Ultimately, the Court found that the award of damages for loss of profits in the present case was contrary to the terms of the contract, specifically Clause 10 of the MOU, which barred claims for certain types of damages but did not extinguish all remedies. Consequently, the Court concurred with the Single Judge in setting aside the impugned award due to patent illegality, thereby dismissing the appeal.
The Court held that the contractual clauses limiting liability and barring certain types of damage claims must be respected and enforced.

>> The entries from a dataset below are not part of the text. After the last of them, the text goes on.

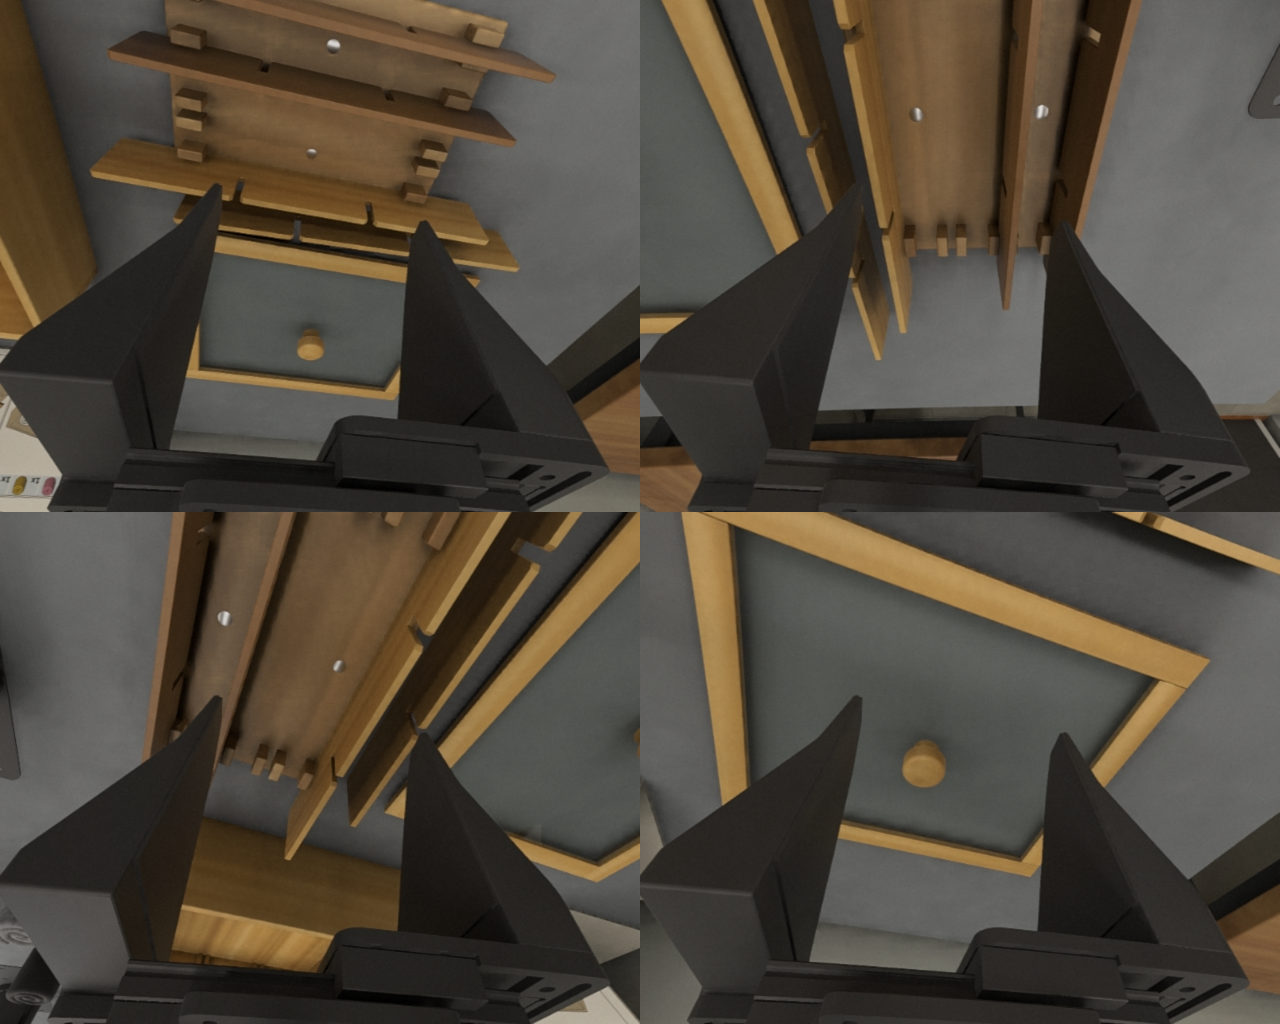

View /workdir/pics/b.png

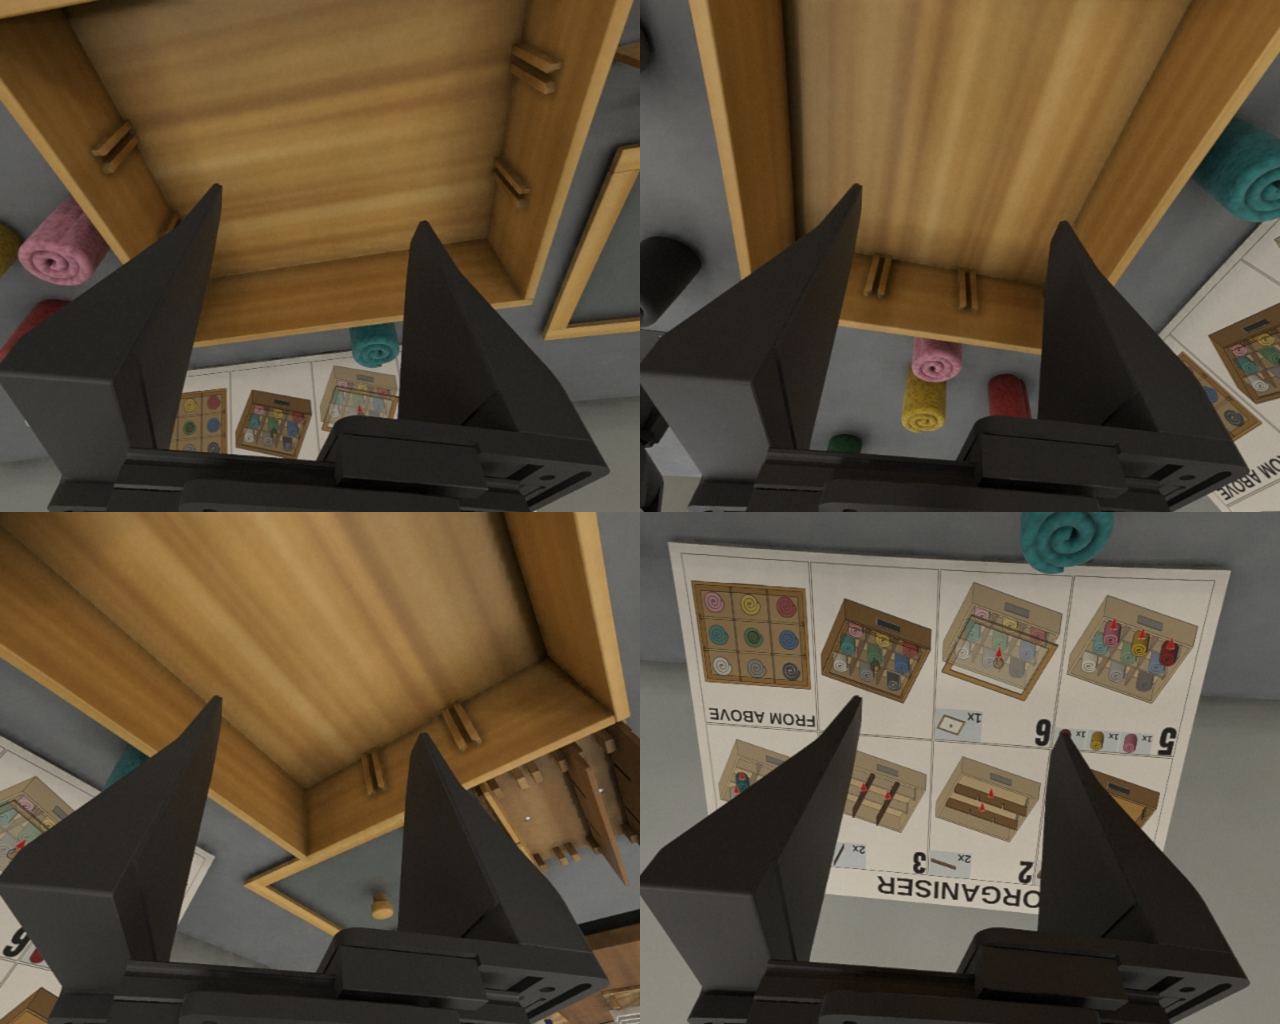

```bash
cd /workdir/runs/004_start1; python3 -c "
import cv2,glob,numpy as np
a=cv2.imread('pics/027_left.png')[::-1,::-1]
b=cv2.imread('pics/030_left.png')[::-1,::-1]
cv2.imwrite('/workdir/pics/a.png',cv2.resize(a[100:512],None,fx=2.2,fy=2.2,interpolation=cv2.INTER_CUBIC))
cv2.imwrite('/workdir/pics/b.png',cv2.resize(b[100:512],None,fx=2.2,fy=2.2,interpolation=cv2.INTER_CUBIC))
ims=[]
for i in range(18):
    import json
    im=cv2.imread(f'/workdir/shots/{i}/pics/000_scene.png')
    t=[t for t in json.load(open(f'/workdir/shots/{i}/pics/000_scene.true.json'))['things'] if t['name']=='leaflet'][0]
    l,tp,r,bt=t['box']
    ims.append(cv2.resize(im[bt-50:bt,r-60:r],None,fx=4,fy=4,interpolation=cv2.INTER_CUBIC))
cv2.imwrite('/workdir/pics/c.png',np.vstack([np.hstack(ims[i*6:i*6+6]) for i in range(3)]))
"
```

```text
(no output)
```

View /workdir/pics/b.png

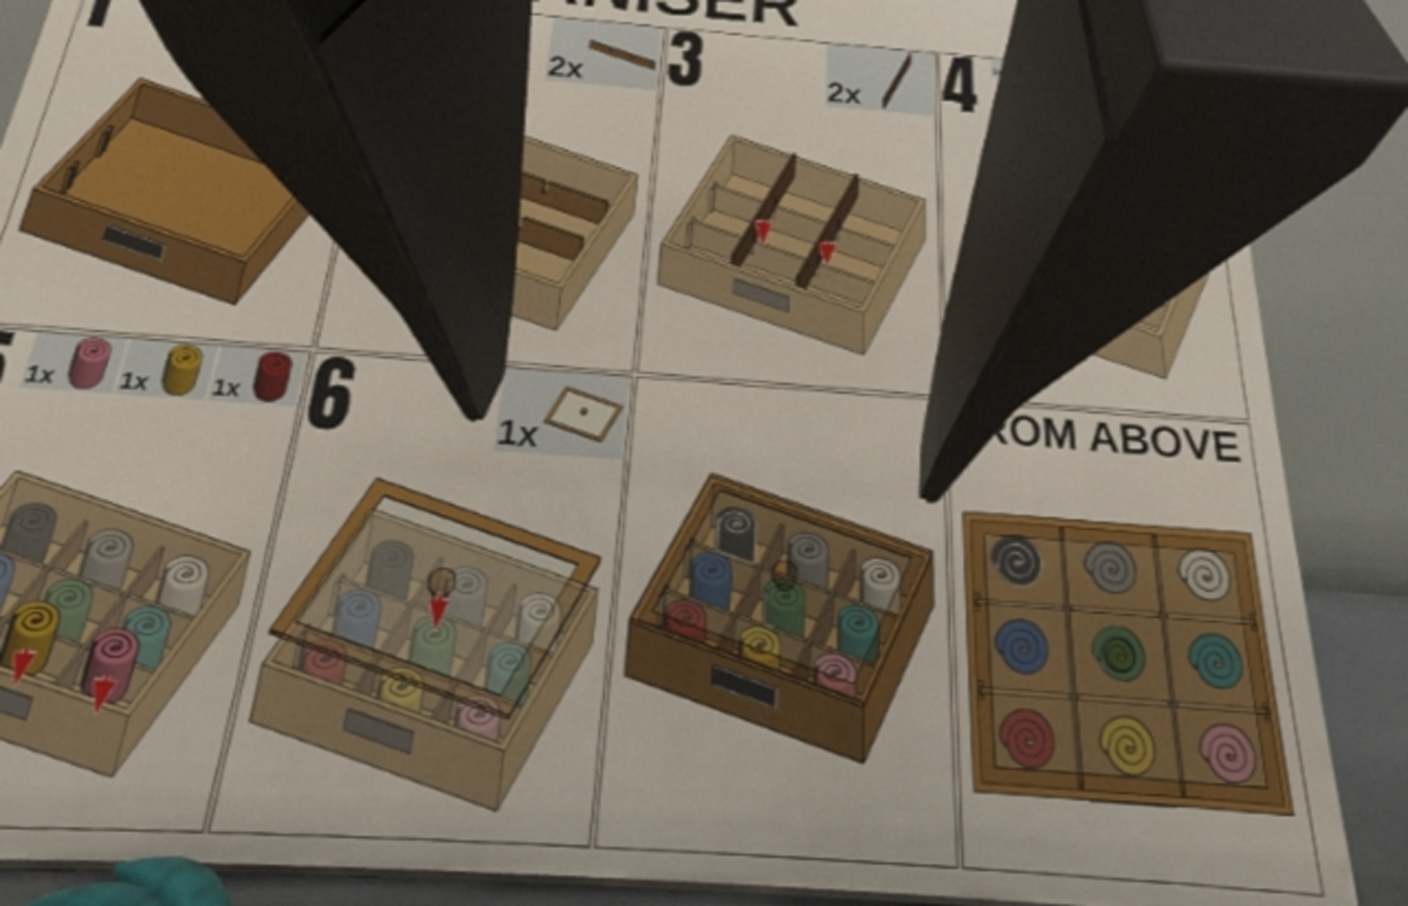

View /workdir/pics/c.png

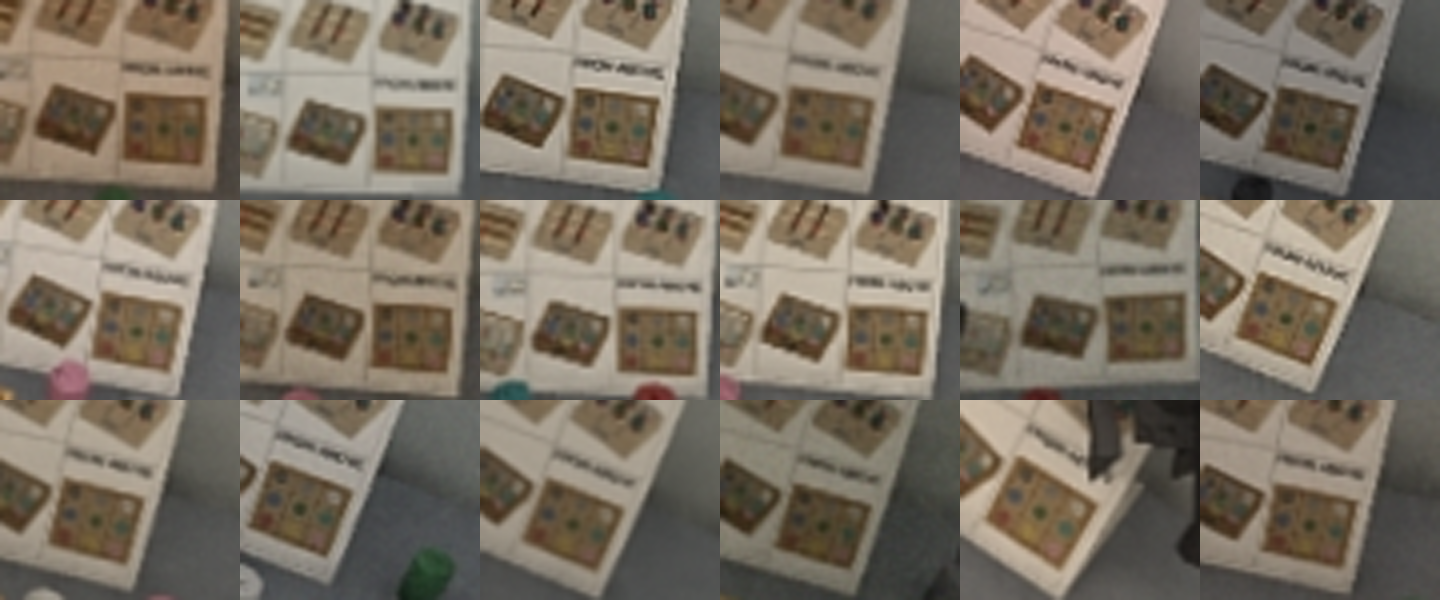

The award of damages for loss of profits was found to be contrary to the terms of the contract, and thus the impugned award was set aside due to patent illegality. The appeal was dismissed, and the parties were left to bear their own costs.
[Plus 91 Security Solutions v. NEC Corporation India Private Limited, 2024 SCC OnLine Del 5114, decided on 29-07-2024]
Advocates who appeared in this case :
For the Appellant: Mr Jayant Mehta, Senior Advocate with Ms Ritu Bhalla, Mr Arindam Ghose, Mr Ankit Jain, Ms Nikita Sethi and Ms Kaveri Rawal, Advocates.
For the Respondent: Mr Ramesh Singh, Senior Advocate with Mr Aashish Gupta and Ms Chandni Ghatak, Advocates.